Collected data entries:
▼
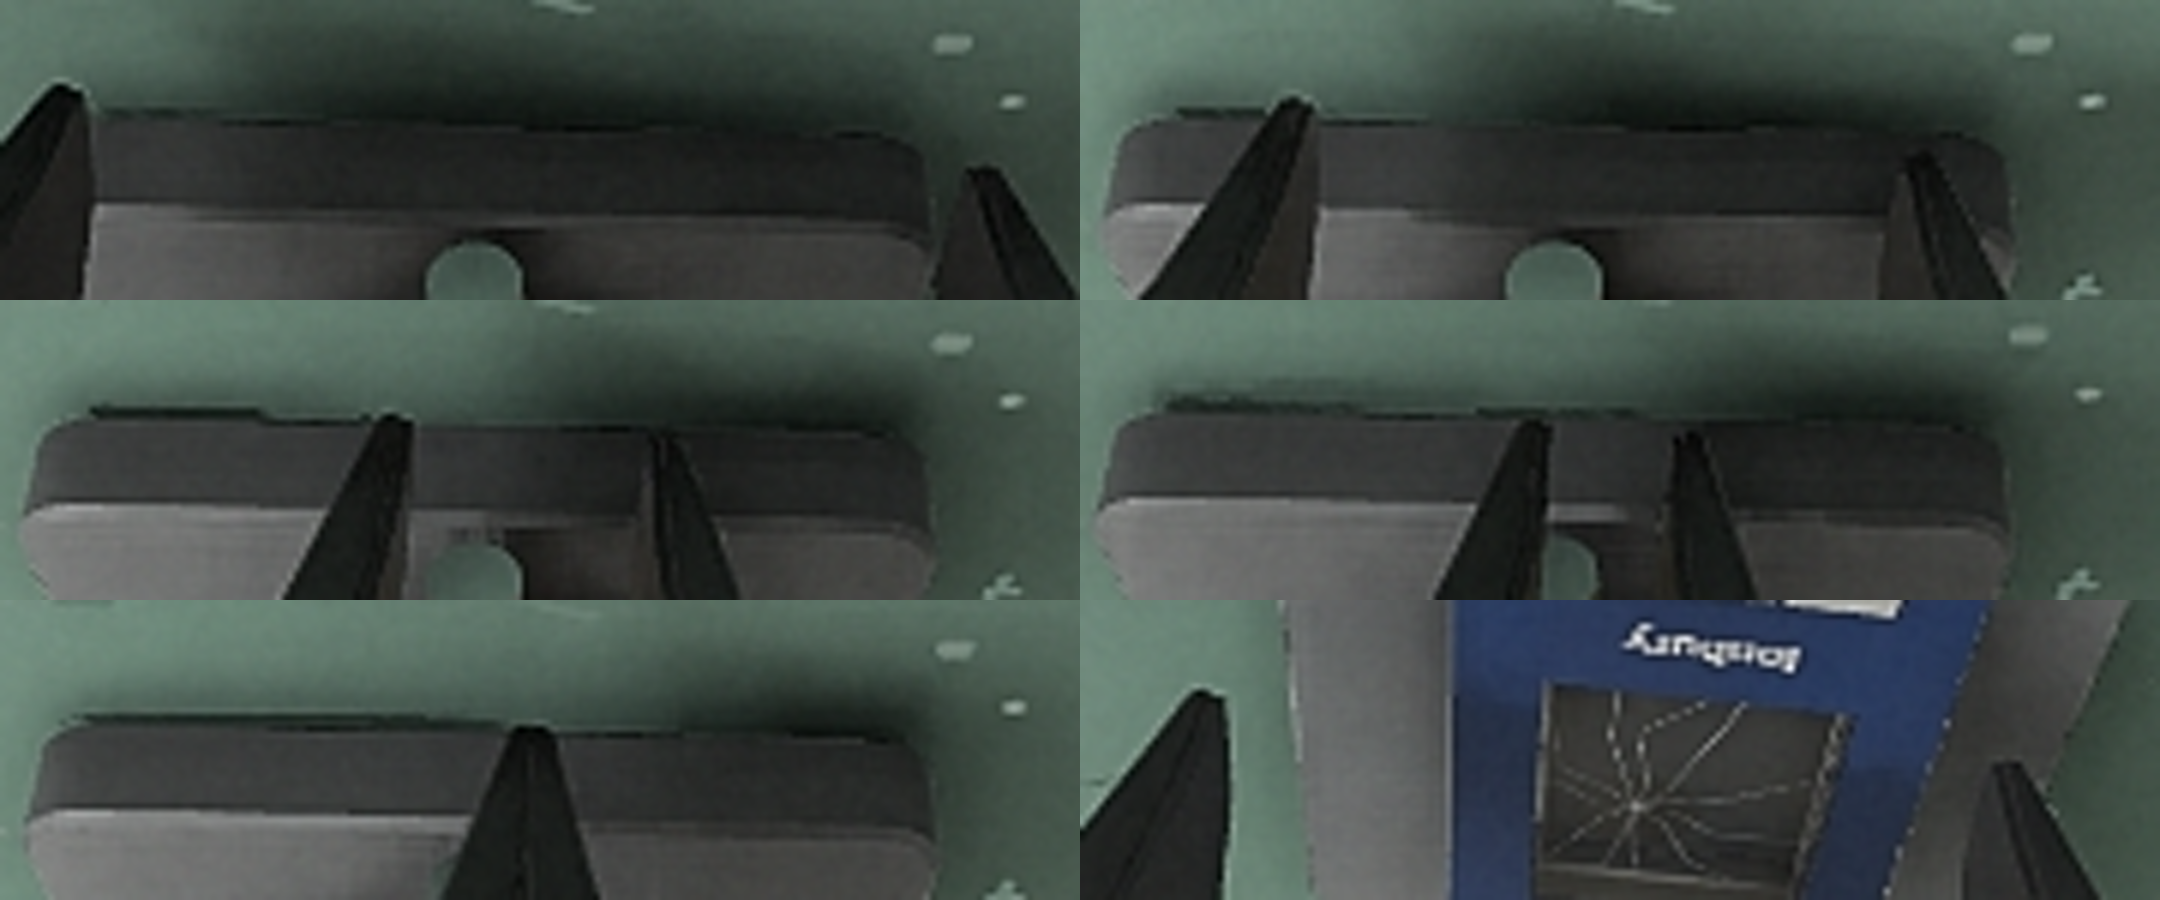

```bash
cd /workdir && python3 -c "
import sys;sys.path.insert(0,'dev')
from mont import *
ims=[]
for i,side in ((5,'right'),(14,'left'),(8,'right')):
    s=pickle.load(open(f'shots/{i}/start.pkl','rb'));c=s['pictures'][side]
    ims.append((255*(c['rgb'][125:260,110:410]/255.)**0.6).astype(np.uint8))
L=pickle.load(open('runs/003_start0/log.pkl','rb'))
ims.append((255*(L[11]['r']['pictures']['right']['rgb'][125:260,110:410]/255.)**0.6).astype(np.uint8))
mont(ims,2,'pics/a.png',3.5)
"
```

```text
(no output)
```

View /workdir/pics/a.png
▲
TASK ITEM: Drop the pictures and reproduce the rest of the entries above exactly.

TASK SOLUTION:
```bash
cd /workdir && python3 -c "
import sys;sys.path.insert(0,'dev')
from mont import *
ims=[]
for i,side in ((5,'right'),(14,'left'),(8,'right')):
    s=pickle.load(open(f'shots/{i}/start.pkl','rb'));c=s['pictures'][side]
    ims.append((255*(c['rgb'][125:260,110:410]/255.)**0.6).astype(np.uint8))
L=pickle.load(open('runs/003_start0/log.pkl','rb'))
ims.append((255*(L[11]['r']['pictures']['right']['rgb'][125:260,110:410]/255.)**0.6).astype(np.uint8))
mont(ims,2,'pics/a.png',3.5)
"
```

```text
(no output)
```

View /workdir/pics/a.png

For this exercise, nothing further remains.